After the establishment of the State of Israel on May 14, 1948, hundreds of thousands of Jews from all over the world began immigrating to the new state, between 650,000 and 850,000 of whom were expelled from Arab countries and Iran. Many were housed in temporary camps known as ma'abarot, where they lived in huts, tents, and packing crates until permanent housing could be built. In September 1948, the Ministry of Labor established a National Housing Department to supervise development on a nationwide scale. The Amidar housing company was founded that year and plans were drawn up for the construction of 16,000 housing units in and around the country's urban centers. The Absorption Department of the Jewish Agency imported 6,000 cabins from Sweden for temporary accommodation.

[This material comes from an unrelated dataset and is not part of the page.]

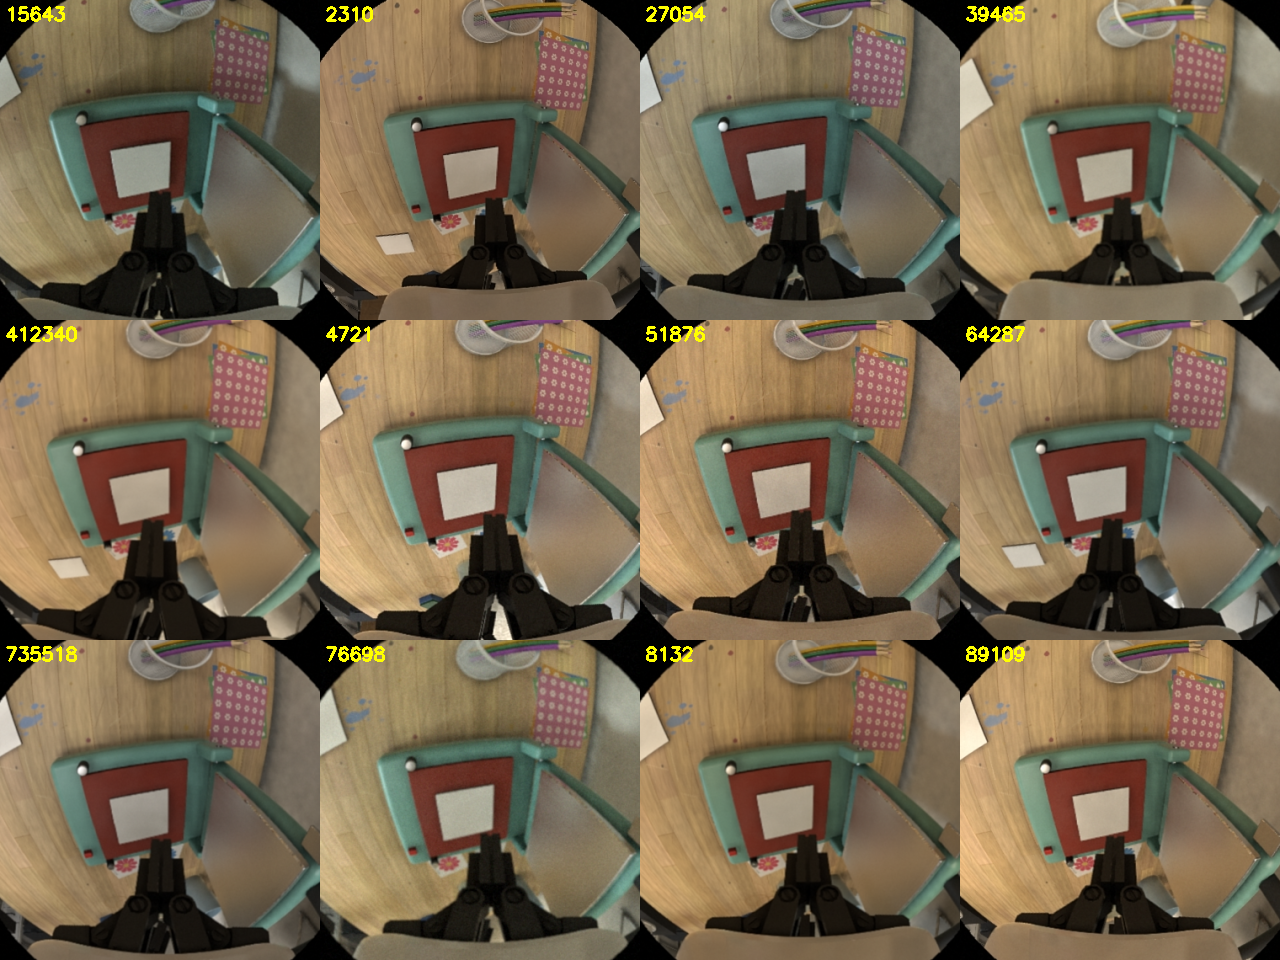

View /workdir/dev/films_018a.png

In cities and development towns all over the country, rows of concrete tenements began to be hastily erected to address the severe housing shortage. These government-funded low-cost housing projects were known as shikunim.

Beginning in the 1990s, waves of immigrants from the collapsing Soviet Union began to arrive in Israel, amounting to over one million olim. In the late 2000s and 2010, the real-estate prices in Israel appeared to be inflated compared to the long-term average, other developed economies, rents and average income. This real estate bubble was blamed on the country-wide housing shortage. However, many economists and investors do not see it as a bubble.

During the 2008 financial crisis, Israel's central bank governor, Stanley Fischer, lowered interest rates to an all-time low of 0.5%. That resulted in prices rising very fast in 2009, after rising steadily in the preceding decade.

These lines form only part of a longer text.